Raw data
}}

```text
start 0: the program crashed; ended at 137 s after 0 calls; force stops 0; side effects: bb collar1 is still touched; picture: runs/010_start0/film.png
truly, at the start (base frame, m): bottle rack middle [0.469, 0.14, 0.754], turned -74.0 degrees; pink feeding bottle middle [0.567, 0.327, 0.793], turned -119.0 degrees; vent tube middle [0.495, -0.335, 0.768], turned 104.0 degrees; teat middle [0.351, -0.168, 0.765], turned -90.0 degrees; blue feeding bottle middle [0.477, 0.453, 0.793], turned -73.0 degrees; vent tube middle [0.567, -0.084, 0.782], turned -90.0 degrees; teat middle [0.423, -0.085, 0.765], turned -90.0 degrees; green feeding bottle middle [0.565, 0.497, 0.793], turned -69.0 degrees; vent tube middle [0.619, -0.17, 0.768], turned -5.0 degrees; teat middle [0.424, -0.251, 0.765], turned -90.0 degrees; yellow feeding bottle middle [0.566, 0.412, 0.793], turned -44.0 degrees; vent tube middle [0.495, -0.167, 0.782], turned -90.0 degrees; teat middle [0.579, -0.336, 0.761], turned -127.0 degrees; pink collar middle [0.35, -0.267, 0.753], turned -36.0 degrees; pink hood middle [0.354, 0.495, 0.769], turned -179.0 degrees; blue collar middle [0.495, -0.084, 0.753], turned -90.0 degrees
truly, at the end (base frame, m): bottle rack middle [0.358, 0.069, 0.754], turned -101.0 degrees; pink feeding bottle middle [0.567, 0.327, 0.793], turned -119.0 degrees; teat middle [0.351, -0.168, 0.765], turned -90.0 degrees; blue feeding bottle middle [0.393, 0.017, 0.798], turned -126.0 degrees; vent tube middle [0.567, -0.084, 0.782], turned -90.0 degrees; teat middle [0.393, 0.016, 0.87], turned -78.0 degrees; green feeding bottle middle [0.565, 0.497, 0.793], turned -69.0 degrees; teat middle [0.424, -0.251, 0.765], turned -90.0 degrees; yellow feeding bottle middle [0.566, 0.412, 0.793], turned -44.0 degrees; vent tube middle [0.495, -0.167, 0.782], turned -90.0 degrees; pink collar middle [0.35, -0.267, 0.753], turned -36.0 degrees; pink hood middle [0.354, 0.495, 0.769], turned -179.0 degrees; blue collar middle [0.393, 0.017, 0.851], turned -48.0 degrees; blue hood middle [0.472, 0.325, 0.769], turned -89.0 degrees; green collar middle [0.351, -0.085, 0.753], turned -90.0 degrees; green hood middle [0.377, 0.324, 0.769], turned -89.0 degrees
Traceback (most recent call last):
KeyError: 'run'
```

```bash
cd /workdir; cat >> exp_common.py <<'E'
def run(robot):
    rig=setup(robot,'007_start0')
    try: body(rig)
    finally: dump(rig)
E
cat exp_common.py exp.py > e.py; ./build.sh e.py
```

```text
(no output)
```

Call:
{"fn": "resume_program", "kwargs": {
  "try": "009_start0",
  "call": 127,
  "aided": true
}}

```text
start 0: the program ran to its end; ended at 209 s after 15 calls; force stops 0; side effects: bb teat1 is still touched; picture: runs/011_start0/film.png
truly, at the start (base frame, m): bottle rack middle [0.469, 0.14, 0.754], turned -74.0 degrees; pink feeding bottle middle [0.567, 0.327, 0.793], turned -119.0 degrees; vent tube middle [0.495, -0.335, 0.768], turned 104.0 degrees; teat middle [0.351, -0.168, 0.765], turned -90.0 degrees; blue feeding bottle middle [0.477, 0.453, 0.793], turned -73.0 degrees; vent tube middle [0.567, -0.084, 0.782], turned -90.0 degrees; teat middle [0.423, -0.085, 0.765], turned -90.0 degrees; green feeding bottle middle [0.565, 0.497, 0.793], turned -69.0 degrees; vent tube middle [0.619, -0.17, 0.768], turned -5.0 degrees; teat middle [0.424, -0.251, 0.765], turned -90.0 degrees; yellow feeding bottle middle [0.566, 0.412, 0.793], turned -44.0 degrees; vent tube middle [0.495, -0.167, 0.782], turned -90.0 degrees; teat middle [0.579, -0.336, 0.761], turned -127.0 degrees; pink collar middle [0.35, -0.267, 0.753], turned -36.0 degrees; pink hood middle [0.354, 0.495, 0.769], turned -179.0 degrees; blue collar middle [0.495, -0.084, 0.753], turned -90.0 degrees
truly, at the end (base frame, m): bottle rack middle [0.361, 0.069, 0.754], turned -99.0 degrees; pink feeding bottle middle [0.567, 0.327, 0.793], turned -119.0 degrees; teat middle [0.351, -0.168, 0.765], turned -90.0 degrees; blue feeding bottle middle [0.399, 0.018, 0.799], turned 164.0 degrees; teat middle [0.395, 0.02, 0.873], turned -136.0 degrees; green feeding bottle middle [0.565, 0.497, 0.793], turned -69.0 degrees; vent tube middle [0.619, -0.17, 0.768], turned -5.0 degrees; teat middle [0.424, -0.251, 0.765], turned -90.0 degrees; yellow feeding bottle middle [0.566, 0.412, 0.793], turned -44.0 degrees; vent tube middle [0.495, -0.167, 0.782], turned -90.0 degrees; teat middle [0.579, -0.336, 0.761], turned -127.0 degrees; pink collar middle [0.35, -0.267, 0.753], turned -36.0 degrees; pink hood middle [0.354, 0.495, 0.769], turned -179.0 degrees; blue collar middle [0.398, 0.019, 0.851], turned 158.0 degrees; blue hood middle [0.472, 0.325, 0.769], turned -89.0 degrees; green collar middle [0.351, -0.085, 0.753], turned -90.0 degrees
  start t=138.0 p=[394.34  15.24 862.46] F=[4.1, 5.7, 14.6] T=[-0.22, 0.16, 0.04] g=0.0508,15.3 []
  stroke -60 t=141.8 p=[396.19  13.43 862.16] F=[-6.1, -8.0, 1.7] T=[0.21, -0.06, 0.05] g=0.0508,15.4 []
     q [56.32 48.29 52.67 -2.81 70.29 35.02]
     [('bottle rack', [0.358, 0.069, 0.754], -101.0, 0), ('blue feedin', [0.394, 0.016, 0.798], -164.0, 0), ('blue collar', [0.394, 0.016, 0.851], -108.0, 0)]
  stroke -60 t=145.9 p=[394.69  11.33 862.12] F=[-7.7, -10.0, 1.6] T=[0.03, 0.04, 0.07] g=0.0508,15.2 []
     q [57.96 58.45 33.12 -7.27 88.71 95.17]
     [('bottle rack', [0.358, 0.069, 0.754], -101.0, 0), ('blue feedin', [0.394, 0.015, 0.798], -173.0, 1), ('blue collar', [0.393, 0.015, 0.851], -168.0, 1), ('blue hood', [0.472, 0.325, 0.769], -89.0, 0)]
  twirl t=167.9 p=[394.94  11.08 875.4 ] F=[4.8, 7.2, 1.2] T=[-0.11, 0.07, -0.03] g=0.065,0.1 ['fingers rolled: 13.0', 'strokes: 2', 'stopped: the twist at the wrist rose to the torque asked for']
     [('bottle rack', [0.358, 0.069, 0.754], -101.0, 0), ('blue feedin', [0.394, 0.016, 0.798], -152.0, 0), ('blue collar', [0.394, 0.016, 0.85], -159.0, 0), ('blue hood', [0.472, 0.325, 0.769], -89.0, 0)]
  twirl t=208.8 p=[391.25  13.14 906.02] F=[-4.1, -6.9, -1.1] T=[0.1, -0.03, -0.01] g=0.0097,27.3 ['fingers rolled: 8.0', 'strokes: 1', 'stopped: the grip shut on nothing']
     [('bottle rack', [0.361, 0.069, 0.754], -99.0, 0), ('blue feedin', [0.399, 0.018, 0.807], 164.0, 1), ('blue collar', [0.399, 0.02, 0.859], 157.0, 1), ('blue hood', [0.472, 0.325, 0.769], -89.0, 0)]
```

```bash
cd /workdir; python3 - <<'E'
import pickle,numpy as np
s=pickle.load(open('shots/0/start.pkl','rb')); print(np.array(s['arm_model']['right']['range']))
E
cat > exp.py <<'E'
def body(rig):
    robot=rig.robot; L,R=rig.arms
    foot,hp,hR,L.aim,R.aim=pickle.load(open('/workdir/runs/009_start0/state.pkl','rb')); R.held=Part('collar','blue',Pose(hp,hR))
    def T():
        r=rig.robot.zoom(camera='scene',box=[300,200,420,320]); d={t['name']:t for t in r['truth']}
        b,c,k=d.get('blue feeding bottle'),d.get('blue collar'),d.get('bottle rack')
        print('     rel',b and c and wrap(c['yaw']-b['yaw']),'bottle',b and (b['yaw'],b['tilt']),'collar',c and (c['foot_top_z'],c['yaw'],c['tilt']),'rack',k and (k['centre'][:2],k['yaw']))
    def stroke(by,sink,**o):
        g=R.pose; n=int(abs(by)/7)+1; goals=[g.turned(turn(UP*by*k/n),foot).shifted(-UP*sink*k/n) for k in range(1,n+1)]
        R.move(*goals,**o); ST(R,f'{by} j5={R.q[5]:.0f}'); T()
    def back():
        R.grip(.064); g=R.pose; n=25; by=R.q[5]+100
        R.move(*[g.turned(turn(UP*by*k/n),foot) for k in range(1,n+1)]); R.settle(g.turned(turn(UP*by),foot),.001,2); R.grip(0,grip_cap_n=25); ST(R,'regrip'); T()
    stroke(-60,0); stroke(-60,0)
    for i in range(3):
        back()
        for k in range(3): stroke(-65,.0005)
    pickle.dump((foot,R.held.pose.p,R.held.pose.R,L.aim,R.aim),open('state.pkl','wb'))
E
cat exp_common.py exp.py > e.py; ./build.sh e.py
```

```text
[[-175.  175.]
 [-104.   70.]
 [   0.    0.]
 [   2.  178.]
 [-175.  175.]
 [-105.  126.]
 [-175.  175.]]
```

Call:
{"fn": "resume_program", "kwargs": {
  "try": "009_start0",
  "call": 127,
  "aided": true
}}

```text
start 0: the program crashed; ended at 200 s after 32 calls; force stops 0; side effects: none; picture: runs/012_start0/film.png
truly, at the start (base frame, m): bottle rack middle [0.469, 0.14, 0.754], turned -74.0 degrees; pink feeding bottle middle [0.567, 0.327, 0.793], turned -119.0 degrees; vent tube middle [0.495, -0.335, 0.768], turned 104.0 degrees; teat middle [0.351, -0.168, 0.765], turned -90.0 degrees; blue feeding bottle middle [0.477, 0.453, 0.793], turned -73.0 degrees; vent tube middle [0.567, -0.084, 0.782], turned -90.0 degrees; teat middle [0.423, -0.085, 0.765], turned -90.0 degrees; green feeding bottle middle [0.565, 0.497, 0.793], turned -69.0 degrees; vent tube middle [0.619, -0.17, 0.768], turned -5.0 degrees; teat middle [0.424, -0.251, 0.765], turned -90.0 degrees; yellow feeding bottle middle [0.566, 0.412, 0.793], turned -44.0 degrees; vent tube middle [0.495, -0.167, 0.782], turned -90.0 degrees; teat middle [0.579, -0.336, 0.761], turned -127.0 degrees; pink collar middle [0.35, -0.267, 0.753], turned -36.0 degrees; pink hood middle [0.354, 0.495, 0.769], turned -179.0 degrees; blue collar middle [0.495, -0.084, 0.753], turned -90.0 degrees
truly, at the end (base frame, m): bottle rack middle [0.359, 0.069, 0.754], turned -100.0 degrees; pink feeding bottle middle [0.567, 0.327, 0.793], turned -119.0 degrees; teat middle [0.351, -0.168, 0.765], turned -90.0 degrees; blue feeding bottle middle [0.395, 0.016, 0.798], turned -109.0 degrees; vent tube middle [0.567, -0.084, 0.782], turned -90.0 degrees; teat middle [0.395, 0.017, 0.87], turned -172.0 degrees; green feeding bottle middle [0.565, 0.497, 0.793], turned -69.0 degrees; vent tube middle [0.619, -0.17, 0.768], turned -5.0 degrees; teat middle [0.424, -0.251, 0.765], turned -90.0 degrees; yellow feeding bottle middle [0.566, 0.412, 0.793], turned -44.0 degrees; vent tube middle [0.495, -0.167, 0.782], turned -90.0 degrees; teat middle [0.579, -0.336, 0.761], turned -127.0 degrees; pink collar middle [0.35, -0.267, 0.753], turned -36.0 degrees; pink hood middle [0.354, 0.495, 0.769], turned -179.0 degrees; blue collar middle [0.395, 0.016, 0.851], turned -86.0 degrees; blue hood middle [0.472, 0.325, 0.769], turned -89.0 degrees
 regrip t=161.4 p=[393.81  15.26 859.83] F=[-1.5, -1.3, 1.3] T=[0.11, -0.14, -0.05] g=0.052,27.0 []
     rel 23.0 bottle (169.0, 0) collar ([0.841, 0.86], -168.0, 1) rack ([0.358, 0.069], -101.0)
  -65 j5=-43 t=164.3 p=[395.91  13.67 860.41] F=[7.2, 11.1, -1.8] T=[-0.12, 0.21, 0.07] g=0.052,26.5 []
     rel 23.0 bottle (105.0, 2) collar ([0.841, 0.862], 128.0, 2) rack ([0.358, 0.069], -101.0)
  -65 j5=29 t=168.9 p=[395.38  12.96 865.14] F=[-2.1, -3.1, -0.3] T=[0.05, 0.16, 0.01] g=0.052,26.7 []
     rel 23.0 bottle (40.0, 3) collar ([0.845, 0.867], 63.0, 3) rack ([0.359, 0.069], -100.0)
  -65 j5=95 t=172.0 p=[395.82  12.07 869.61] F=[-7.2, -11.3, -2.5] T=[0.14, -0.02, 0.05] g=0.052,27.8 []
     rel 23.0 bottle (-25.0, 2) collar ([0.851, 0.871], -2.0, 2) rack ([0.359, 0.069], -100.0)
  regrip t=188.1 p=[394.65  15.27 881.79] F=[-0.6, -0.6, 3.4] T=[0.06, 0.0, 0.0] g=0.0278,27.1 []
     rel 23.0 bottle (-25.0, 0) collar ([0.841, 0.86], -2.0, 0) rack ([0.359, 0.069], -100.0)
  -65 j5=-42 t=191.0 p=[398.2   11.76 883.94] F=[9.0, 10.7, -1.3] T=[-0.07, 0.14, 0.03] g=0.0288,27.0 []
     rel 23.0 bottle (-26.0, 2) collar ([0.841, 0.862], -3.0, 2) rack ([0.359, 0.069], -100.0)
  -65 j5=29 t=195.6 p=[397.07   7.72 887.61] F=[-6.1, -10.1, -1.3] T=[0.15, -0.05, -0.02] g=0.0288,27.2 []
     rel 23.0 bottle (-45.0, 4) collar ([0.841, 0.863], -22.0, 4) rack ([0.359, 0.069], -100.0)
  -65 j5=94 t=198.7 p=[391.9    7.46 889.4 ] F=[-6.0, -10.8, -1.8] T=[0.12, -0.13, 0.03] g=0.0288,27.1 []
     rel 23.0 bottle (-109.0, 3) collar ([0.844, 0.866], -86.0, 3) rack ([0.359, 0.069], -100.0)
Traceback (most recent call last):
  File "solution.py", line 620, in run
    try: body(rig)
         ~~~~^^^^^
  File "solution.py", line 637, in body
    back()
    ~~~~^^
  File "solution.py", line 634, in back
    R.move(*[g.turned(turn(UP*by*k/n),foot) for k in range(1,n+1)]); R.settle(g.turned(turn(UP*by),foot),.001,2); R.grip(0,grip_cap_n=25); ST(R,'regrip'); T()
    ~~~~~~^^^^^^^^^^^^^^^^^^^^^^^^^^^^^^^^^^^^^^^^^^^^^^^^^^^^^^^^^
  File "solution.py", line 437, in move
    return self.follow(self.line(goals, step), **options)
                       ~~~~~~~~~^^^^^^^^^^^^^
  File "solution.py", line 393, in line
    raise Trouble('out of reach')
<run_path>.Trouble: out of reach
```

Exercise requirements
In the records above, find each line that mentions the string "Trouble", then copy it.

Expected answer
    raise Trouble('out of reach')
<run_path>.Trouble: out of reach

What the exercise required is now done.